Employers and interviewers come with their own preconceptions. They have their own backgrounds and experiences, their immediate need for a new hire and their vision of a suitable candidate for the role. This leads many interviewers to grill the candidate about the candidate’s fit for the interviewer’s idea of the role, to see if the candidate “fits in the box”.

The “box” approach works well for software development roles where the programming languages and frameworks are known but interviewer skills vary. Bad technical interviews fixate on minutiae under the misplaced assumption good software developers will have touched those areas. Good technical interviews involve writing code, explaining technical concepts or defending decisions.

However, candidates with broad or unusual experiences may not easily fit the box, encouraging interviewers to label candidates (“Are you an X or Y? You cannot be both!”). Finding a candidate that fits a box is less successful the more senior the role gets, particularly for leadership roles like management and software architect positions, where strategic and broader thinking is required, because people the box approach prefers are less likely to have new ideas and different perspectives.

Understanding the interview strategy can help the candidate identify the sincerity of the role.
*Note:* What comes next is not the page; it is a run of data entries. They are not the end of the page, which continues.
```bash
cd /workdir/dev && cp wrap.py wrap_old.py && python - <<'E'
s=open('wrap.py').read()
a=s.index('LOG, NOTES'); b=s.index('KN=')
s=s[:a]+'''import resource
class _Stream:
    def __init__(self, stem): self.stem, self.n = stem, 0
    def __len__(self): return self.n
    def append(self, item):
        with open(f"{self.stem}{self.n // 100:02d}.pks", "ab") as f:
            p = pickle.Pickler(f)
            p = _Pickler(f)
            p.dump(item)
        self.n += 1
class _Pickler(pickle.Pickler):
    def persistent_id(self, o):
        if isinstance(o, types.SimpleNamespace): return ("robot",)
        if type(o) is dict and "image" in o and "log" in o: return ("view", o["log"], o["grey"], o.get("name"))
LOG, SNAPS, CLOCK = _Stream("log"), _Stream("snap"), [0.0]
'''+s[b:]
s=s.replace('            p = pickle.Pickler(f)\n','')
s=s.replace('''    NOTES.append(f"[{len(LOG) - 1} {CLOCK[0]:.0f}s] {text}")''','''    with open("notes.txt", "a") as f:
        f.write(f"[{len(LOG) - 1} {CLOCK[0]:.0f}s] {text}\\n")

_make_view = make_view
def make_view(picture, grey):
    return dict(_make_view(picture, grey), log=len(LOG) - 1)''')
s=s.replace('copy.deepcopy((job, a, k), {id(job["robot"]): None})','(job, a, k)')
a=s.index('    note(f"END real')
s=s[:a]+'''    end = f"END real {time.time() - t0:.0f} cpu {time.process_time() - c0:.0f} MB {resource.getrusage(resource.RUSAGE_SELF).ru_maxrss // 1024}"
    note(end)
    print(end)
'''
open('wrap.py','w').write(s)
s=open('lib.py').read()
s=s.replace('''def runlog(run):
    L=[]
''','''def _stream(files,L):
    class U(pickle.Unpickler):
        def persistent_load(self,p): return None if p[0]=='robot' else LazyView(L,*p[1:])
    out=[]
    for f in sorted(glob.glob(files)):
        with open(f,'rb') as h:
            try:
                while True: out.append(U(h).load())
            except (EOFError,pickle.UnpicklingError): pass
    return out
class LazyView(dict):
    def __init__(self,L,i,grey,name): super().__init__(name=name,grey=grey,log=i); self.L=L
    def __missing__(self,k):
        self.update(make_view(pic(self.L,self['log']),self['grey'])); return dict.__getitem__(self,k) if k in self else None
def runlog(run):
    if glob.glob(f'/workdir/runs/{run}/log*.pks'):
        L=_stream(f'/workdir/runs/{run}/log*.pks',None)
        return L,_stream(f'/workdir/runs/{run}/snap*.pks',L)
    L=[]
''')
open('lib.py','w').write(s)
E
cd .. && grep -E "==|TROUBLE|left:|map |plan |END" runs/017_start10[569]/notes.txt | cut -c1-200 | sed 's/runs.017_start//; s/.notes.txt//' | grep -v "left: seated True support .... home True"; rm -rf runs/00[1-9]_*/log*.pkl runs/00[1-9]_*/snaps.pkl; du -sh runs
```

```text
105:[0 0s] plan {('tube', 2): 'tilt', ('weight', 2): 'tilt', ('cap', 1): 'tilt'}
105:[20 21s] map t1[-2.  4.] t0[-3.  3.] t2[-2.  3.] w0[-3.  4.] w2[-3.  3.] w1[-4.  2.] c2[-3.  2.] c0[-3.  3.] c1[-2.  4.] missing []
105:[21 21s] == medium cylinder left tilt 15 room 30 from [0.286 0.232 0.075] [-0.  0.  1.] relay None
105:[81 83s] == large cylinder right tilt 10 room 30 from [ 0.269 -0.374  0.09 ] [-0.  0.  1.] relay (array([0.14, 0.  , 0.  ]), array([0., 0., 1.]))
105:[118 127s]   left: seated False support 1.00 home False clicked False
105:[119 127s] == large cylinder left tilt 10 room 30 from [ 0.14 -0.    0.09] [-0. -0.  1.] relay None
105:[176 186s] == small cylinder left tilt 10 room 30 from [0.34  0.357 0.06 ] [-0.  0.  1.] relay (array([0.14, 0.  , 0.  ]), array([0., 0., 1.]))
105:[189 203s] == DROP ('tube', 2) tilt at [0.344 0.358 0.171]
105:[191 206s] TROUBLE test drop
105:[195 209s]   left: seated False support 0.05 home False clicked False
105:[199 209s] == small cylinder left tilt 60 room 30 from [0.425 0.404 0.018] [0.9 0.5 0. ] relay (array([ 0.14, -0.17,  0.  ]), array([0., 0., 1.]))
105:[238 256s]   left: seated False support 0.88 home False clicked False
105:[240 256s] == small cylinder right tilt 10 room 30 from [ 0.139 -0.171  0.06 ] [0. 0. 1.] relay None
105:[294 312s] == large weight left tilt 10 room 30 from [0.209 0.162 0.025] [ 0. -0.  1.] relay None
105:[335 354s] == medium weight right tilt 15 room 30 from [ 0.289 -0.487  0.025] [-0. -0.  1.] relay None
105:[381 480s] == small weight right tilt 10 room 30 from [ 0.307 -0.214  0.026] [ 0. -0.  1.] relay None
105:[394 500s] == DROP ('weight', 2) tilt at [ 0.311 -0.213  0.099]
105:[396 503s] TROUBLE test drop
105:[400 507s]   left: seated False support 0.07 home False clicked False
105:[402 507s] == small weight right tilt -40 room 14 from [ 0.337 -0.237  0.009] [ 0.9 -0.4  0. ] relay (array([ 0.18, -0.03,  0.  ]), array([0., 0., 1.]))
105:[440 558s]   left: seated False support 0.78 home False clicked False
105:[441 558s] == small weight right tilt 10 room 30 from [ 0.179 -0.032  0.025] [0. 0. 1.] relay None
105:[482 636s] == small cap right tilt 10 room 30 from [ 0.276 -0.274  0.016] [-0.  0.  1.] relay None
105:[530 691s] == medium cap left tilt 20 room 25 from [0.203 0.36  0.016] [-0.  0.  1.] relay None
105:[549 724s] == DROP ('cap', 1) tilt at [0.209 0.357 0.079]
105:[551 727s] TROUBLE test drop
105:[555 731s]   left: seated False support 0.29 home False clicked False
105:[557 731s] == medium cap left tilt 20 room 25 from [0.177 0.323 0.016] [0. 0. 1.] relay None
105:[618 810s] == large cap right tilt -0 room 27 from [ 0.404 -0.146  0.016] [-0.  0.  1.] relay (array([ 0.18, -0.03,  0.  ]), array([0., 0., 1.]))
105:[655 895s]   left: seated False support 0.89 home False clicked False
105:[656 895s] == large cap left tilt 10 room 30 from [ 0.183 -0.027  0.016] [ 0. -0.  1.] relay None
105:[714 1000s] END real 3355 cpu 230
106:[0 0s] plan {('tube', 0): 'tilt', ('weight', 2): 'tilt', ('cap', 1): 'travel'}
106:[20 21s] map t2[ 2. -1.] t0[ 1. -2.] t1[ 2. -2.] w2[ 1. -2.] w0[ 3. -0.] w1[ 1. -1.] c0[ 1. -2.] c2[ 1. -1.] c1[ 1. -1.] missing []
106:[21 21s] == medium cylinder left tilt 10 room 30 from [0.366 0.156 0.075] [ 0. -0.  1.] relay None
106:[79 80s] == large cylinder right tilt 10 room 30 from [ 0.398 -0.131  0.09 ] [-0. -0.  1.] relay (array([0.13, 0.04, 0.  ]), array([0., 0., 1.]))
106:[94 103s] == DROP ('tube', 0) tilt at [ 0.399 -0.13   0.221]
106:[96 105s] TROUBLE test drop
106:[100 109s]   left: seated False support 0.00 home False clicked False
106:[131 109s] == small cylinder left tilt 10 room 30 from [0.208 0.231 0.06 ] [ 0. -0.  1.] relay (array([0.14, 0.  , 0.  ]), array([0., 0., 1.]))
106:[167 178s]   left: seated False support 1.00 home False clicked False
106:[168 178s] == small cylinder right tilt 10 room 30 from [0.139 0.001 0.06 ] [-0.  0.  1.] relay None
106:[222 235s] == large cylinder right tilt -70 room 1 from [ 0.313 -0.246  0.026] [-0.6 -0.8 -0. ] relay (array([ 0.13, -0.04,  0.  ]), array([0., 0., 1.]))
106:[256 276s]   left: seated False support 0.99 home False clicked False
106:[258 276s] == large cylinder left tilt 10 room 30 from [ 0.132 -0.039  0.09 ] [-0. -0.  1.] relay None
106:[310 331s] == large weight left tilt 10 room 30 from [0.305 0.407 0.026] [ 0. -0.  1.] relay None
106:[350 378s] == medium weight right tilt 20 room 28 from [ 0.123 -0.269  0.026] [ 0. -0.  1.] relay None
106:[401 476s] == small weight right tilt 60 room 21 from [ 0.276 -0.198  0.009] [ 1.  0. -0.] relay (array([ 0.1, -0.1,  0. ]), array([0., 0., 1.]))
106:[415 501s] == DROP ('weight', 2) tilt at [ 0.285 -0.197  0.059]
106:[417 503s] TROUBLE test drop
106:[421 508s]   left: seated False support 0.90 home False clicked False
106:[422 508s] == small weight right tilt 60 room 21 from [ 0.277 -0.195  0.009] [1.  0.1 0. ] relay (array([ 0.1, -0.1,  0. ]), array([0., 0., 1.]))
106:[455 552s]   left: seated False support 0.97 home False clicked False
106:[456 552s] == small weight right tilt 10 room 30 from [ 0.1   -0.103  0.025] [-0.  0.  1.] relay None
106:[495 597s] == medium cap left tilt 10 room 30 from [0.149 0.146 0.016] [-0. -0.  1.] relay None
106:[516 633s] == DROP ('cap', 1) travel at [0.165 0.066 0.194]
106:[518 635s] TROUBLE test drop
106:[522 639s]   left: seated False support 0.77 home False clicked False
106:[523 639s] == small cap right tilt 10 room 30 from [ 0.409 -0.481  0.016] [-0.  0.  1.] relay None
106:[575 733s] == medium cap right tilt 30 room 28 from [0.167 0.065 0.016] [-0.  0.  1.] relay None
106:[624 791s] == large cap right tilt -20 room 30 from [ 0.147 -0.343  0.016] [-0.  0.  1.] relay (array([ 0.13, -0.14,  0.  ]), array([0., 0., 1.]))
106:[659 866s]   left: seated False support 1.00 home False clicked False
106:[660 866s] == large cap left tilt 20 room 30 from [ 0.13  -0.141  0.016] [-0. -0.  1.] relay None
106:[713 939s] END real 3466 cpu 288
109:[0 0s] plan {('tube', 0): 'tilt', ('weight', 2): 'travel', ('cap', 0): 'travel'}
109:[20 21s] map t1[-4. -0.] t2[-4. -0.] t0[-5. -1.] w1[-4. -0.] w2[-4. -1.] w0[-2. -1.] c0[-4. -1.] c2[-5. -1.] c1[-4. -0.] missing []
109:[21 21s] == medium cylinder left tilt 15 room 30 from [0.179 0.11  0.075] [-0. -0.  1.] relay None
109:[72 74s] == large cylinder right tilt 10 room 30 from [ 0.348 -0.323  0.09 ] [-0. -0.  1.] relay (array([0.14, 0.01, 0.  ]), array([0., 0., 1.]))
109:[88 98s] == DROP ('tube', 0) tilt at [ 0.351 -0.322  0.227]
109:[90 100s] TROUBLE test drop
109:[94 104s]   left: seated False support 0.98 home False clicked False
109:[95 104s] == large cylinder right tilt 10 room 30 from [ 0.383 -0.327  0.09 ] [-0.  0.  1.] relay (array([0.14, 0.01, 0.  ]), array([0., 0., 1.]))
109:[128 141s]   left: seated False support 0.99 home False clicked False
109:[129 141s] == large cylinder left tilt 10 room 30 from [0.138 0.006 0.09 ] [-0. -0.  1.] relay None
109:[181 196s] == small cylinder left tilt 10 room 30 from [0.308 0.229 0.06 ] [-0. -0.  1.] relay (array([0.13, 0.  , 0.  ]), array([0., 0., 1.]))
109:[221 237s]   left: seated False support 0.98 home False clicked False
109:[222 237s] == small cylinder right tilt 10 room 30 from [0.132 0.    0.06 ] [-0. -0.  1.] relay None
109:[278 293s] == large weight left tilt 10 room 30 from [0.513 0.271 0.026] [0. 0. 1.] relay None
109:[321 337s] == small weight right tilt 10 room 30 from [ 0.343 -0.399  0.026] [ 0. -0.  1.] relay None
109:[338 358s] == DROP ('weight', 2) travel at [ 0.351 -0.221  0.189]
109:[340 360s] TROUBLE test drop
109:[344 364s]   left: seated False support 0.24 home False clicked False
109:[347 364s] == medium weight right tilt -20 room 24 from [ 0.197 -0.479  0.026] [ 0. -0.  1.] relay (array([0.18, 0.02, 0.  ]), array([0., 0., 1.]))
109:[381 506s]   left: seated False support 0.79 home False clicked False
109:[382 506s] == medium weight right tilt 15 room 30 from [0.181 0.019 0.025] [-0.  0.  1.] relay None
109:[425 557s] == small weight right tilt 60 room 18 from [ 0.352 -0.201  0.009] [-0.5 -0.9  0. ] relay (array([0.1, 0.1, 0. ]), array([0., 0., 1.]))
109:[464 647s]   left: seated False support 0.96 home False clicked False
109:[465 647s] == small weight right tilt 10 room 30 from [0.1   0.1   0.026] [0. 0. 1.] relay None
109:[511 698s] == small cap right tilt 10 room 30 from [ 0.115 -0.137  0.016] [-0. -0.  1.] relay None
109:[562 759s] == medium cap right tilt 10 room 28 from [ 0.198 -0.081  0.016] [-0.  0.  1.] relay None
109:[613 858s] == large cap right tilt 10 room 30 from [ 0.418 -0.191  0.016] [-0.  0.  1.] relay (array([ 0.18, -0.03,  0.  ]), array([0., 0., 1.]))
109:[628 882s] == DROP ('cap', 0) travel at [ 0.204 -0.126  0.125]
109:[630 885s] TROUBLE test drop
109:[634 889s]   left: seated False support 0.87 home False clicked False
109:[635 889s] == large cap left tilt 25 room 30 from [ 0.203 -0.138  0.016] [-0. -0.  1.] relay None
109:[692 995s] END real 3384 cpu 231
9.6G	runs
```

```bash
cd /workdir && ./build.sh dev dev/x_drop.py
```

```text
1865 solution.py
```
For example, is the role being advertised as a technical leadership role, like a software architect position, but they are conducting a “box” style interview? This hints at an impressive title being used to attract people for an otherwise straight coding job. Alternatively, a software development role containing lots of open questions may hint at a more senior role or a higher expected standard of candidate.

Moreover, what many interviewers forget is interviews are as much about the interviewer as the candidate. Even without asking questions, the candidate learns about the types of problems the interviewer thinks are important, their priorities and the interviewer’s communication skills. Is the interviewer asking questions about challenges you are interested in or have experience with? Is it something you enjoy talking about? Are they happy with high level answers or do they want detail? How did they react to your last answer? Did they ask for clarification or move to the next question on the list?

The usual recommendations about interview preparation apply. For software development and particularly software architect roles, understand your last few projects, the important design decisions and why they were made. Have scenarios prepared for behavioral questions on leadership, dealing with difficult stakeholders or working under pressure. Focus on the interviewer’s business first and talk about the candidate’s benefits at the end. Good questions for the interviewer include questions about how to be successful in this role and what challenges do they expect to face but do not be afraid to ask questions throughout they interview if they are relevant at the time.

Final Thoughts

Much is written about things candidates can do to improve their chances of finding a job, like resume writing or interview practice. However, a key part is patience. All the hard work will help you if and only if the job you want is available – the Australian IT employment market hibernates over summer, for example. Some people often need a new job due to financial or other pressures and, by all means, adapt to the market’s needs  but getting a new role does not have to be a question of choosing what to sacrifice. Be good at what you do, have faith in yourself and the jungle will not seem so bad.